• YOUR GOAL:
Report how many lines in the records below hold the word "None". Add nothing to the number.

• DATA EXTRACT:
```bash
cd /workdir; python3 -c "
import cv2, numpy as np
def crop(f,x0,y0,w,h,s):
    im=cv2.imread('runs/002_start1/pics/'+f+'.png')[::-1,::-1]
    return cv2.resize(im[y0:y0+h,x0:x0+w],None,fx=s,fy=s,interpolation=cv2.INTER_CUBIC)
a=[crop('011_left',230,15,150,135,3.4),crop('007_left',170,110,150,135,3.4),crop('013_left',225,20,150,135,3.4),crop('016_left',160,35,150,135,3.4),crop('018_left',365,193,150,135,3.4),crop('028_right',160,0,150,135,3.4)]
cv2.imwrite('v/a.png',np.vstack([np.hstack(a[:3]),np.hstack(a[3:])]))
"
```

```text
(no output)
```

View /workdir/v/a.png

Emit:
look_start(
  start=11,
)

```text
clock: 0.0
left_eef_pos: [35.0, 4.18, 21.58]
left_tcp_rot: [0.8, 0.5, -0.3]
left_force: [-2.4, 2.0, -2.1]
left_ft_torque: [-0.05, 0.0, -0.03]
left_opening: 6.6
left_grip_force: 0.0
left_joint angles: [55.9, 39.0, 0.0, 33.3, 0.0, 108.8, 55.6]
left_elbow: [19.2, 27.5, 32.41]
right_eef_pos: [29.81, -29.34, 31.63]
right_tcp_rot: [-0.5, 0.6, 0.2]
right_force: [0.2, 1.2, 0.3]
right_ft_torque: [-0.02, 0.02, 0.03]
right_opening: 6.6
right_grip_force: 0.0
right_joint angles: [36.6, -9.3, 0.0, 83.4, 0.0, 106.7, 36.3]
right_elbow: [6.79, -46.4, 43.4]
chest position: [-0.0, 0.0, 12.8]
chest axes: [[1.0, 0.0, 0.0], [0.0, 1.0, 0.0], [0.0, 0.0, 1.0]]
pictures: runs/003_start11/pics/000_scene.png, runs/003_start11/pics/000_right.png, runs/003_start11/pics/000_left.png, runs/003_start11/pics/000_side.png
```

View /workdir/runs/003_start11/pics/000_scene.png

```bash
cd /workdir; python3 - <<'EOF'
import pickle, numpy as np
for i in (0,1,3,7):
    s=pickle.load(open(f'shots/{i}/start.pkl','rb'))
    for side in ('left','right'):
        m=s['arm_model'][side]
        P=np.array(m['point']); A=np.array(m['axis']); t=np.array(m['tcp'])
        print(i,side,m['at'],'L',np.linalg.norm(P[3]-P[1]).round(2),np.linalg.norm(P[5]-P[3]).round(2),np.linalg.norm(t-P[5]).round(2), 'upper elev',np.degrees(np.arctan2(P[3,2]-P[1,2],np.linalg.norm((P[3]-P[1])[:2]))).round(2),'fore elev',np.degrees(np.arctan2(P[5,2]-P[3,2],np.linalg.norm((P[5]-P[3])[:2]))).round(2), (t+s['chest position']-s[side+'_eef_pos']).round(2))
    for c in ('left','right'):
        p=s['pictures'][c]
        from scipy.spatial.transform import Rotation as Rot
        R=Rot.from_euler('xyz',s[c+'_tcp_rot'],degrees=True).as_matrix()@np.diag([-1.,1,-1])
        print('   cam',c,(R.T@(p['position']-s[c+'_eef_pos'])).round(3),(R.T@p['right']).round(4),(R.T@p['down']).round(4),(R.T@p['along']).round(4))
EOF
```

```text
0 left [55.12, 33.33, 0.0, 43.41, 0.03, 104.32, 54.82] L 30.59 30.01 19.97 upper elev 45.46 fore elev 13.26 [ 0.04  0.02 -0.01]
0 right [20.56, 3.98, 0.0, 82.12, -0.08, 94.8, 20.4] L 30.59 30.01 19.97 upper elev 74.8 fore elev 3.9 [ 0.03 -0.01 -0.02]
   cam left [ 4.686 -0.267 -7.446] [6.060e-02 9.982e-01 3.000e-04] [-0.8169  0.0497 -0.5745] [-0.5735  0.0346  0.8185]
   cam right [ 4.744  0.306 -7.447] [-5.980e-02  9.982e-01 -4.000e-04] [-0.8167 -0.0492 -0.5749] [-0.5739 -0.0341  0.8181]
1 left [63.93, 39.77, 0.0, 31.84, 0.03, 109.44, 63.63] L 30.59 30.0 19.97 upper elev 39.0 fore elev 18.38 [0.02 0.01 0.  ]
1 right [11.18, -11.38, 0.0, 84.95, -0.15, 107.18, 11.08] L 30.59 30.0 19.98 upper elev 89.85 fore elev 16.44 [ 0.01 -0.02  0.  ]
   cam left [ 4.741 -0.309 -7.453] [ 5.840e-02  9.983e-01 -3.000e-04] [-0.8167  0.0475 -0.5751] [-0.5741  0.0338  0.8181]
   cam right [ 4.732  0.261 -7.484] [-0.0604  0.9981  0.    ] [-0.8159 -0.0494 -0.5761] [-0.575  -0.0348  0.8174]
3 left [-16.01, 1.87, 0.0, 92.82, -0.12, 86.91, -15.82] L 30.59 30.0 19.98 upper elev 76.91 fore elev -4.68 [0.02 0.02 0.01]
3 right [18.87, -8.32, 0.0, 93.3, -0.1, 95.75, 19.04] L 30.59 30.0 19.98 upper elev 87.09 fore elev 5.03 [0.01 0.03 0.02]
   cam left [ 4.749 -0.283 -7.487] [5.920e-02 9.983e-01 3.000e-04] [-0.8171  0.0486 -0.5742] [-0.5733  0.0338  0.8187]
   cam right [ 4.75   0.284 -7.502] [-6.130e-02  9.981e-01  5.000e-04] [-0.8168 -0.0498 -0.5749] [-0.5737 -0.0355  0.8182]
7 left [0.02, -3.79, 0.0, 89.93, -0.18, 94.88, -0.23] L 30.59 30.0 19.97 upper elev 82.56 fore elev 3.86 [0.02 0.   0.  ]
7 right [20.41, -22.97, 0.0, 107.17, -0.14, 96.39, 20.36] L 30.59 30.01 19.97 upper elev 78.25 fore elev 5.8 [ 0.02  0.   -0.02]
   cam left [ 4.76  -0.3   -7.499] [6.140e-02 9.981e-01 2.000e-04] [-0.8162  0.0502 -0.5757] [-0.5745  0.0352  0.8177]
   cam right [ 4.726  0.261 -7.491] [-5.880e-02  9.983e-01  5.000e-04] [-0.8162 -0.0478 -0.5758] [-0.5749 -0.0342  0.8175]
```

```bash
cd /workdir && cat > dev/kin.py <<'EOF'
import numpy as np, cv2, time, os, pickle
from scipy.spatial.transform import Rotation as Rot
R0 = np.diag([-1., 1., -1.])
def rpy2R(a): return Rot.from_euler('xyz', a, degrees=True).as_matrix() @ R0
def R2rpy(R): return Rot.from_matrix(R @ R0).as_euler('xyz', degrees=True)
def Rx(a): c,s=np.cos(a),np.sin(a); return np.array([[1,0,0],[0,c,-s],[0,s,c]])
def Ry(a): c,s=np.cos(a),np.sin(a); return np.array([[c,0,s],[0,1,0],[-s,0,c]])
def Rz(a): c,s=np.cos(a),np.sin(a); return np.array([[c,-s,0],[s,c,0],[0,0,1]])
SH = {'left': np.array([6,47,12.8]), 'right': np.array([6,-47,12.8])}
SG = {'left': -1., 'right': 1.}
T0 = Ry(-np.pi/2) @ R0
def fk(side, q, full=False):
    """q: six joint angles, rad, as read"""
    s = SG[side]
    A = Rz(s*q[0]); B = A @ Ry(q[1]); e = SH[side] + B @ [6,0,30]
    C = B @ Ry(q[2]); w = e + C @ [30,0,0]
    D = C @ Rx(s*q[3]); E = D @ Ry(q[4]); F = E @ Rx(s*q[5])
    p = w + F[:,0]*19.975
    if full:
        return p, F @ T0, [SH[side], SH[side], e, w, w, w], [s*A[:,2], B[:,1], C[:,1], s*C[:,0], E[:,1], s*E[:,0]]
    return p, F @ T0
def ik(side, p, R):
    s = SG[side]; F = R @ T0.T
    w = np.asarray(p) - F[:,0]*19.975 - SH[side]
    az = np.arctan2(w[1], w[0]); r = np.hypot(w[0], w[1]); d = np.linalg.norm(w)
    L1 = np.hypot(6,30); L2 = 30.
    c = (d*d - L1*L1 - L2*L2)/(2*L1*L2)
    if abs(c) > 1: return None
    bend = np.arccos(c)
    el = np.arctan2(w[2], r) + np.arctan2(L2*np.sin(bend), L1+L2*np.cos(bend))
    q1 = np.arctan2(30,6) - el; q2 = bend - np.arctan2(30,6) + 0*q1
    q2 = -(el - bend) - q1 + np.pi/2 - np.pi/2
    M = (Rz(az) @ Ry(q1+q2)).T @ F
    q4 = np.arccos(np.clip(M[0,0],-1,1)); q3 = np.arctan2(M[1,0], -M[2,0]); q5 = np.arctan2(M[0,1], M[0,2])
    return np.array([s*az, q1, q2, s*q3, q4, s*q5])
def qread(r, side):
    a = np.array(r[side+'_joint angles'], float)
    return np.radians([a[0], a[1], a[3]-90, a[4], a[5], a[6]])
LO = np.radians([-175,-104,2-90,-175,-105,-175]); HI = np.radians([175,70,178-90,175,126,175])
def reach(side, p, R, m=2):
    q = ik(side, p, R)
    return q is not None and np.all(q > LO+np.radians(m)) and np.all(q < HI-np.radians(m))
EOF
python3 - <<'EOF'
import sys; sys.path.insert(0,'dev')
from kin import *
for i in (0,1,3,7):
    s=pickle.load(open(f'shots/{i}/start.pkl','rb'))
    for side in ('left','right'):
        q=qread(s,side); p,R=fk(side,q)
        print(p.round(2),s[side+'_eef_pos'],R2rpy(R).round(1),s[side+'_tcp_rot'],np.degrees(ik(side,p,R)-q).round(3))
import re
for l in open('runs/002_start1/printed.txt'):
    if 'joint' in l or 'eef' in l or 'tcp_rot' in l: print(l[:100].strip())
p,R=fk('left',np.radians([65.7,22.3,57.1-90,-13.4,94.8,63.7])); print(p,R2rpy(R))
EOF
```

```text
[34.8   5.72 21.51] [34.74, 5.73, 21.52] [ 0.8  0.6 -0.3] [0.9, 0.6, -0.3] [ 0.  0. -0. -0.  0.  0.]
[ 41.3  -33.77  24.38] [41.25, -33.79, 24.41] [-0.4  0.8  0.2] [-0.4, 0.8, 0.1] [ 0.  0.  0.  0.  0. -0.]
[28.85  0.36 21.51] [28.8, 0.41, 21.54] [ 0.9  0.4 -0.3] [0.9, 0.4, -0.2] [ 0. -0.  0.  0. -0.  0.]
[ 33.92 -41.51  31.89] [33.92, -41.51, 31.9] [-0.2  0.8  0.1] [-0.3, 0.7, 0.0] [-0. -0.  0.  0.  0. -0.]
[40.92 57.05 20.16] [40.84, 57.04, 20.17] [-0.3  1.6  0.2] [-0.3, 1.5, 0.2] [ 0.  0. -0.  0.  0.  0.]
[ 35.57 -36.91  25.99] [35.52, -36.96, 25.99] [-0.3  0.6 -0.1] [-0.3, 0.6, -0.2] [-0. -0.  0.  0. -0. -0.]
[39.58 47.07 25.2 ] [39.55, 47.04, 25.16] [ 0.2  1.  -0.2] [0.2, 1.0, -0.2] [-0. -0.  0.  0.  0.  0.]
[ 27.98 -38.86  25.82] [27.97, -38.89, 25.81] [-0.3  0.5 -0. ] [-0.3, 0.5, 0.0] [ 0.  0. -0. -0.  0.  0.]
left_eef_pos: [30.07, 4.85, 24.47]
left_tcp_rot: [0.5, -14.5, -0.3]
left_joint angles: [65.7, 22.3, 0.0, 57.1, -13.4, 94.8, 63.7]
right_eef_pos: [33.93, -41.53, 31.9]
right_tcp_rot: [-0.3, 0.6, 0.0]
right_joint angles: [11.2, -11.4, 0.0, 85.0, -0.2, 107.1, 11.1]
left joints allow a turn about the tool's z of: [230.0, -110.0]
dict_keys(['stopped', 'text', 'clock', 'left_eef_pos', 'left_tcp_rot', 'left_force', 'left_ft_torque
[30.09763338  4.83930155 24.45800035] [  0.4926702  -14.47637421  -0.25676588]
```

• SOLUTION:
3